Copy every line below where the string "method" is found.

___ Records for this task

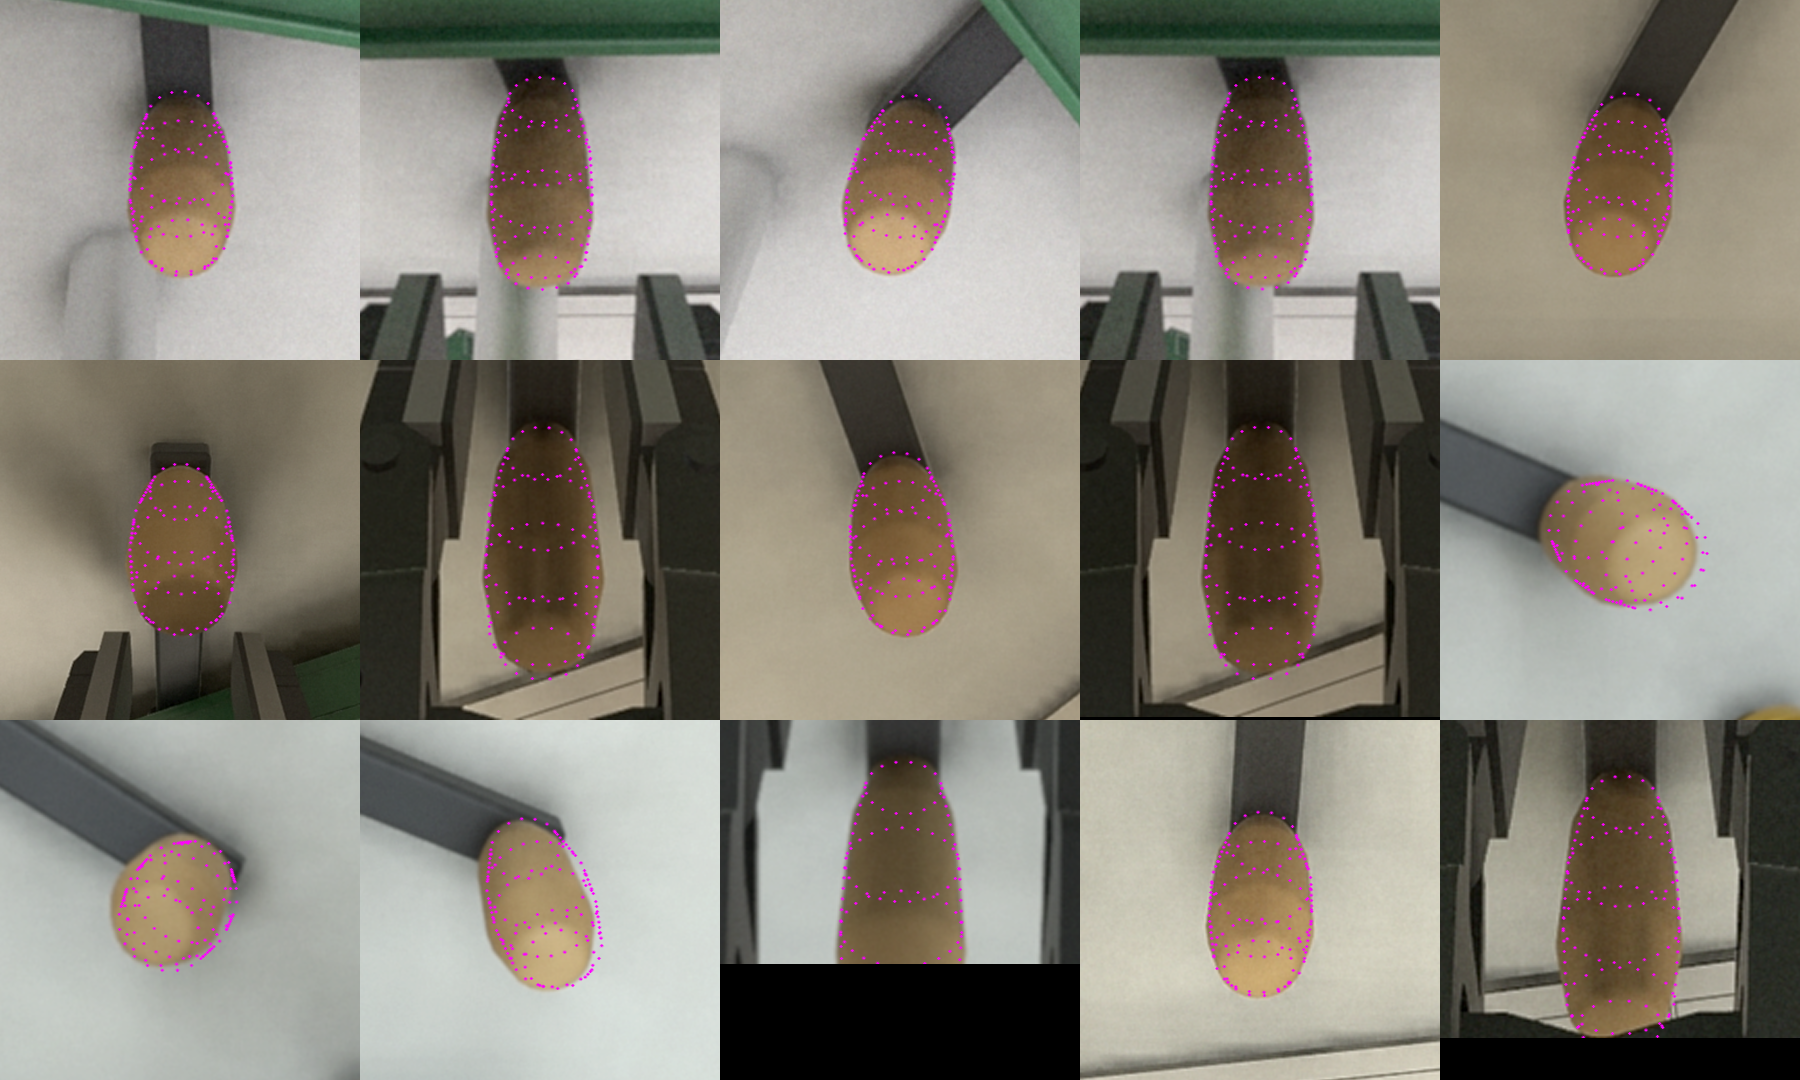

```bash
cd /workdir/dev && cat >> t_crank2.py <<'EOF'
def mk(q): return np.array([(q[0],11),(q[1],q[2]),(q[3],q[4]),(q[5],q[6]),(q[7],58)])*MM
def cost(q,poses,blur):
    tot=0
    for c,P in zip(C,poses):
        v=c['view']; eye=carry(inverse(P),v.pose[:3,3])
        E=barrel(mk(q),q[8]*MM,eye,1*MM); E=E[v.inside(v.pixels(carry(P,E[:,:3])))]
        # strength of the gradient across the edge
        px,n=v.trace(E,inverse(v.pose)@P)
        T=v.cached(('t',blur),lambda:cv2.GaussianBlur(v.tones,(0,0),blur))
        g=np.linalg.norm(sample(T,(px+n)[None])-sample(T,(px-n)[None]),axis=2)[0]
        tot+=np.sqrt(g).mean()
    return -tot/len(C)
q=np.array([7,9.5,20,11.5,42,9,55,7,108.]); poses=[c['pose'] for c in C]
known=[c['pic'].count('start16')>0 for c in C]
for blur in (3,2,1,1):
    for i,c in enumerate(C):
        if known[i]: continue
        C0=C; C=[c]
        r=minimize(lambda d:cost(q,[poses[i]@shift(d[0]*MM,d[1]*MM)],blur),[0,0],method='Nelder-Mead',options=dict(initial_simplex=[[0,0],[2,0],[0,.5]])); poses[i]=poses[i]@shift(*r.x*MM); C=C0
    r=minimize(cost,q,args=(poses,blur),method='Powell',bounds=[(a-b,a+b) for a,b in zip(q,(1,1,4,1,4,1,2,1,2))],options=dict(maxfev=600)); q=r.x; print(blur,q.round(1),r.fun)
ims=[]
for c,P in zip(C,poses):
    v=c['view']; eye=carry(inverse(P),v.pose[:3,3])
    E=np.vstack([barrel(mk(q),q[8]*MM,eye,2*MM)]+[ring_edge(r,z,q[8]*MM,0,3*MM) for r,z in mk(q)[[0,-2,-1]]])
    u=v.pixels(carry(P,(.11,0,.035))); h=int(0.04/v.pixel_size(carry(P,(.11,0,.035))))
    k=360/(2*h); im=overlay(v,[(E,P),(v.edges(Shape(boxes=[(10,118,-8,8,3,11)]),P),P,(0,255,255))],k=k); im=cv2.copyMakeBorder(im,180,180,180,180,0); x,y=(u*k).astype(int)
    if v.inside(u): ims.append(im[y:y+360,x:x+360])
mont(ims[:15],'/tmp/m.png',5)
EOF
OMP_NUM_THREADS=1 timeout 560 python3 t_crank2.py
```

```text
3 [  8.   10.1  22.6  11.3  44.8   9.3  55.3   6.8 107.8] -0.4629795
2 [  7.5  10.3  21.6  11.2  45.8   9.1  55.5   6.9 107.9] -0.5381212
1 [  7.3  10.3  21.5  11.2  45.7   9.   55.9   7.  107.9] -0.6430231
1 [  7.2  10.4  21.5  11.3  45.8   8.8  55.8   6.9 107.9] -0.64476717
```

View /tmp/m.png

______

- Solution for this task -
        r=minimize(lambda d:cost(q,[poses[i]@shift(d[0]*MM,d[1]*MM)],blur),[0,0],method='Nelder-Mead',options=dict(initial_simplex=[[0,0],[2,0],[0,.5]])); poses[i]=poses[i]@shift(*r.x*MM); C=C0
    r=minimize(cost,q,args=(poses,blur),method='Powell',bounds=[(a-b,a+b) for a,b in zip(q,(1,1,4,1,4,1,2,1,2))],options=dict(maxfev=600)); q=r.x; print(blur,q.round(1),r.fun)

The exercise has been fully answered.